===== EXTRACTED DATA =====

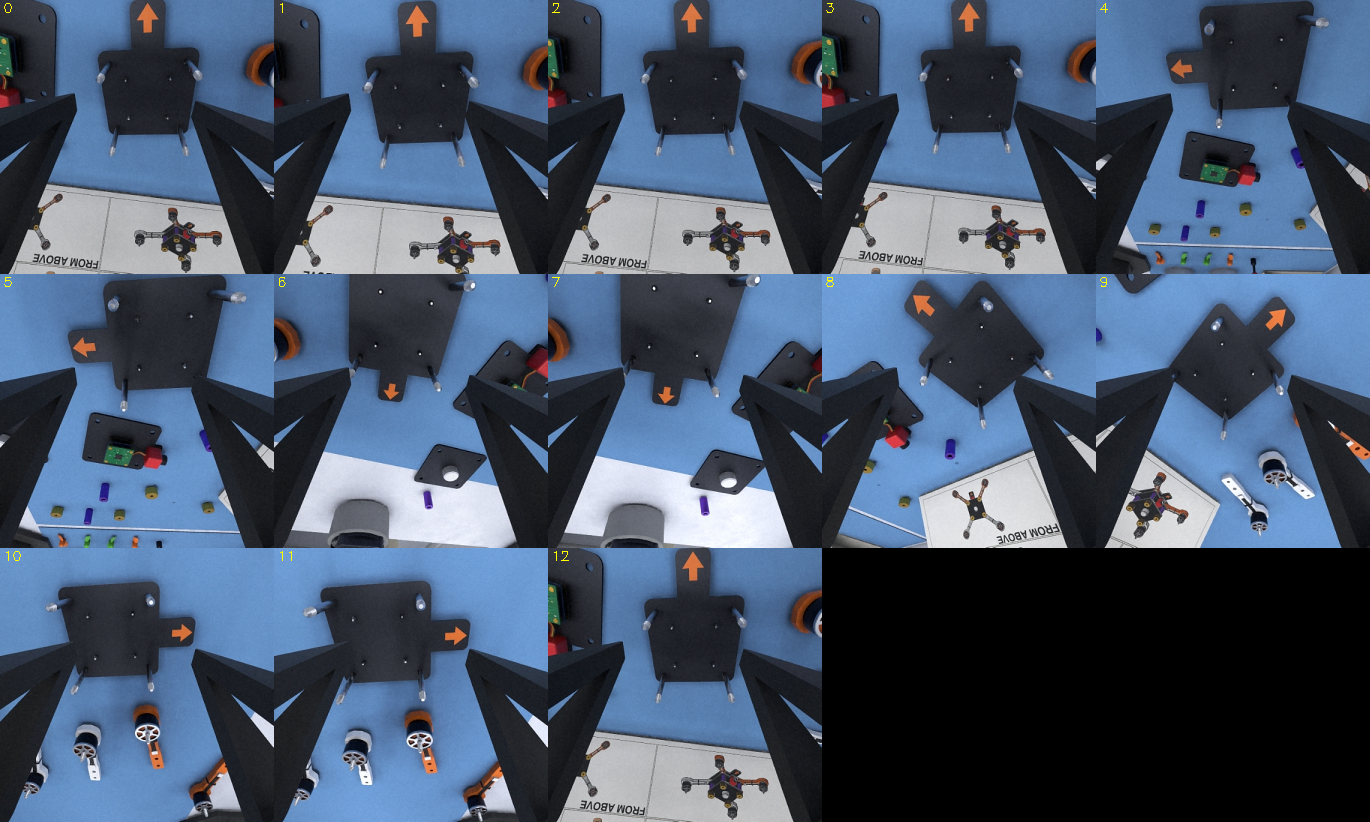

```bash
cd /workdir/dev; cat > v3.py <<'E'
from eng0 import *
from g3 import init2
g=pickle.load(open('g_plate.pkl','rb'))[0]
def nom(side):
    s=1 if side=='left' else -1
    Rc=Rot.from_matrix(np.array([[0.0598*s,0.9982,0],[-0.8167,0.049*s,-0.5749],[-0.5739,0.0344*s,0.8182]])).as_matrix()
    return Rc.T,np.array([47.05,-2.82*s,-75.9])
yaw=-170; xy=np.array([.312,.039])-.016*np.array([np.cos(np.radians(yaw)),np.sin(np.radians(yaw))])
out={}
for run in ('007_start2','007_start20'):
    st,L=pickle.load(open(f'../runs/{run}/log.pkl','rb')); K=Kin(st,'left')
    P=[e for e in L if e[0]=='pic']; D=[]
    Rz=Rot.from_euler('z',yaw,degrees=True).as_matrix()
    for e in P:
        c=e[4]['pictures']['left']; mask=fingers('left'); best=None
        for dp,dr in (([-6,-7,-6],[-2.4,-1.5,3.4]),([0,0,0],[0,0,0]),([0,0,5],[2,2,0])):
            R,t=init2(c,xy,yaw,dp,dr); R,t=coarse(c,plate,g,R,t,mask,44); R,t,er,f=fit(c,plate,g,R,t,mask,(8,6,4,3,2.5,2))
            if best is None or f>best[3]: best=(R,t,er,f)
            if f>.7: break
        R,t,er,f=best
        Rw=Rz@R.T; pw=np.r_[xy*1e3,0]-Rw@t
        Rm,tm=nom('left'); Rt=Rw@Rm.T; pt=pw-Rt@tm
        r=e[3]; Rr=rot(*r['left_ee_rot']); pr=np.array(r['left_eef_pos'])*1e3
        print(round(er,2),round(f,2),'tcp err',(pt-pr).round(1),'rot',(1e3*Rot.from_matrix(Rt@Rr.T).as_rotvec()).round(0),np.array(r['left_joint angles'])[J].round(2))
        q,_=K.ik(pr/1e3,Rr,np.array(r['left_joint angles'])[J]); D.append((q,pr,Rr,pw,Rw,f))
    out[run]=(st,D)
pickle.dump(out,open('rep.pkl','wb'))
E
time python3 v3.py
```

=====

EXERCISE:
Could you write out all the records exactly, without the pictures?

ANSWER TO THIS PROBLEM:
```bash
cd /workdir/dev; cat > v3.py <<'E'
from eng0 import *
from g3 import init2
g=pickle.load(open('g_plate.pkl','rb'))[0]
def nom(side):
    s=1 if side=='left' else -1
    Rc=Rot.from_matrix(np.array([[0.0598*s,0.9982,0],[-0.8167,0.049*s,-0.5749],[-0.5739,0.0344*s,0.8182]])).as_matrix()
    return Rc.T,np.array([47.05,-2.82*s,-75.9])
yaw=-170; xy=np.array([.312,.039])-.016*np.array([np.cos(np.radians(yaw)),np.sin(np.radians(yaw))])
out={}
for run in ('007_start2','007_start20'):
    st,L=pickle.load(open(f'../runs/{run}/log.pkl','rb')); K=Kin(st,'left')
    P=[e for e in L if e[0]=='pic']; D=[]
    Rz=Rot.from_euler('z',yaw,degrees=True).as_matrix()
    for e in P:
        c=e[4]['pictures']['left']; mask=fingers('left'); best=None
        for dp,dr in (([-6,-7,-6],[-2.4,-1.5,3.4]),([0,0,0],[0,0,0]),([0,0,5],[2,2,0])):
            R,t=init2(c,xy,yaw,dp,dr); R,t=coarse(c,plate,g,R,t,mask,44); R,t,er,f=fit(c,plate,g,R,t,mask,(8,6,4,3,2.5,2))
            if best is None or f>best[3]: best=(R,t,er,f)
            if f>.7: break
        R,t,er,f=best
        Rw=Rz@R.T; pw=np.r_[xy*1e3,0]-Rw@t
        Rm,tm=nom('left'); Rt=Rw@Rm.T; pt=pw-Rt@tm
        r=e[3]; Rr=rot(*r['left_ee_rot']); pr=np.array(r['left_eef_pos'])*1e3
        print(round(er,2),round(f,2),'tcp err',(pt-pr).round(1),'rot',(1e3*Rot.from_matrix(Rt@Rr.T).as_rotvec()).round(0),np.array(r['left_joint angles'])[J].round(2))
        q,_=K.ik(pr/1e3,Rr,np.array(r['left_joint angles'])[J]); D.append((q,pr,Rr,pw,Rw,f))
    out[run]=(st,D)
pickle.dump(out,open('rep.pkl','wb'))
E
time python3 v3.py
```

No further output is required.